Leaders, Influence, and Family
A week ago I launched my firstborn son. He is now in college. I am so excited for him. Anyone launching children or who has ever done so knows what an important life transition this is for your family. Every major decision I have made over the last 18 years has been influenced by my role as a mother. I am grateful this has been one of my core values; I have no regrets about the choices I have made.
In many ways it can be extremely challenging for leaders to remain faithful to their core values and the people in their lives who matter most. Getting caught up in the cares and responsibilities of your organization is not hard to do, especially in today’s competitive and economically challenging times.
When was the last time you took inventory of your influence in your family? It’s easy to lose sight of the needs and values of our families when we are focusing much of our efforts on leading other people. Our ability to influence is sometimes not in alignment with our core values. Sometimes our family’s needs don’t get met because we are leading other people (outside) of our families.
Being really clear on what matters most to you will not only help drive your influence in your organization, but it will also help sustain it over time. Start by re-examining your core values. Write them down. What is at the top of your list? For most of us, at the end of the day, the end of our career, ministry, or life, the people who will matter most to us will be our families and dear friends.
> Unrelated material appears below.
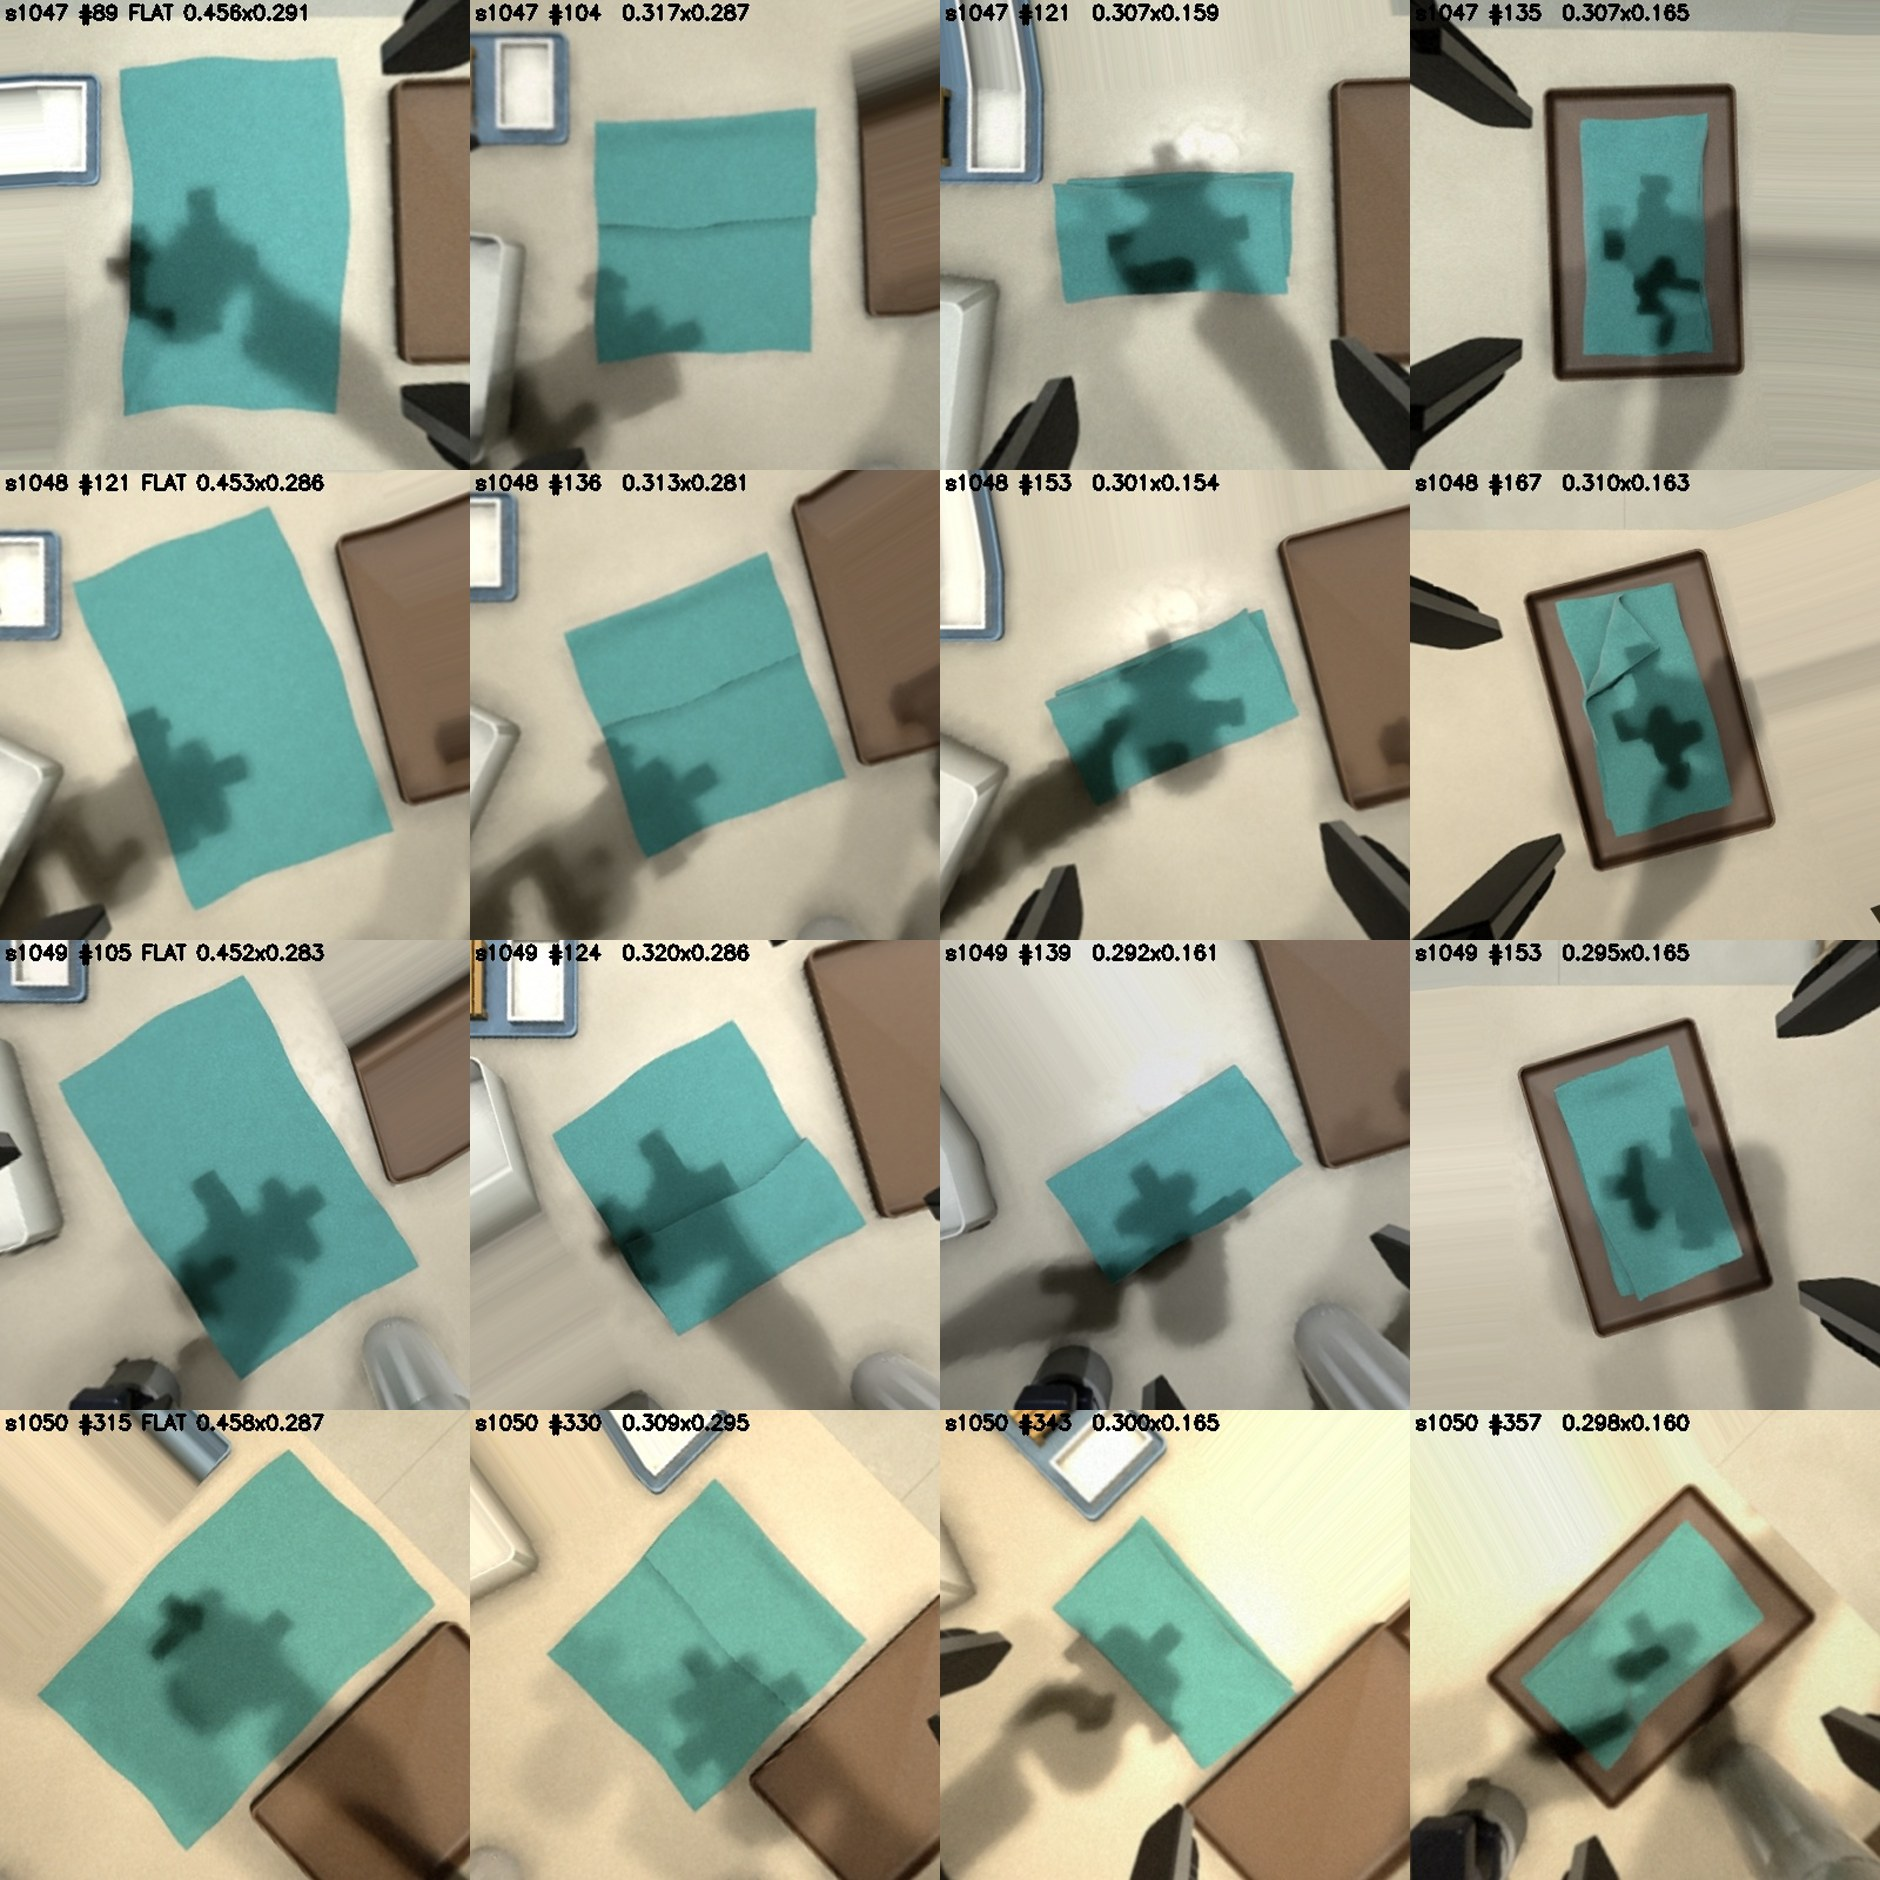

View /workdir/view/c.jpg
If you feel the demands of your career, ministry, or organization creeping up and beginning to infringe on the quality of your family life, the following questions may be helpful. Ask yourself the following:
How am I influencing the lives of my family members?
Would you expect to be encouraged in your positive influence and leadership in their lives? Influence can be powerful and we want to be intentional with how we use ours. We want to regularly ask ourselves: How am I leading and impacting those most important to me? How is my spouse doing? How are my children doing? How would your spouse answer this question about you? How would your children answer this question. You may want to ask them. Their answers may surprise you.
Do I have enough emotional reserves and energy at the end of the day to engage my family?
This may be one of the most important questions we ask ourselves. We may have the potential to have great influence and exercise compelling leadership in an organization, in our ministry, or a community. If, however, we do not have the emotional reserves and energy for having substantial influence on those closest to us, are we doing our families a disservice?
This is a challenging question for many leaders. Yet, if we value our influence in our families we should grapple with this question. If you find yourself doing any of the following on a regular basis at the expense of engaging with your family, you may want to make some adjustments:
- spending the evening in front of the television
- returning a multitude of phone calls or emails
- interacting in social media
- retreating into your alone space for long periods of time
Are the pressures and demands of your leadership at work impacting your family?
The demands of work can creep up slowly, sometimes catching us off guard. Naturally, a lot of energy goes into our careers and ministries. Often times, the stress and pressures of the job can impact those closest to us. Take time to ask your spouse and children how they perceive the pressures of your job are impacting you. How are the pressures of your job impacting them? They may have a perspective you may not have considered.
How are you doing with balancing the demands of your career or ministry with the emotional needs of your family?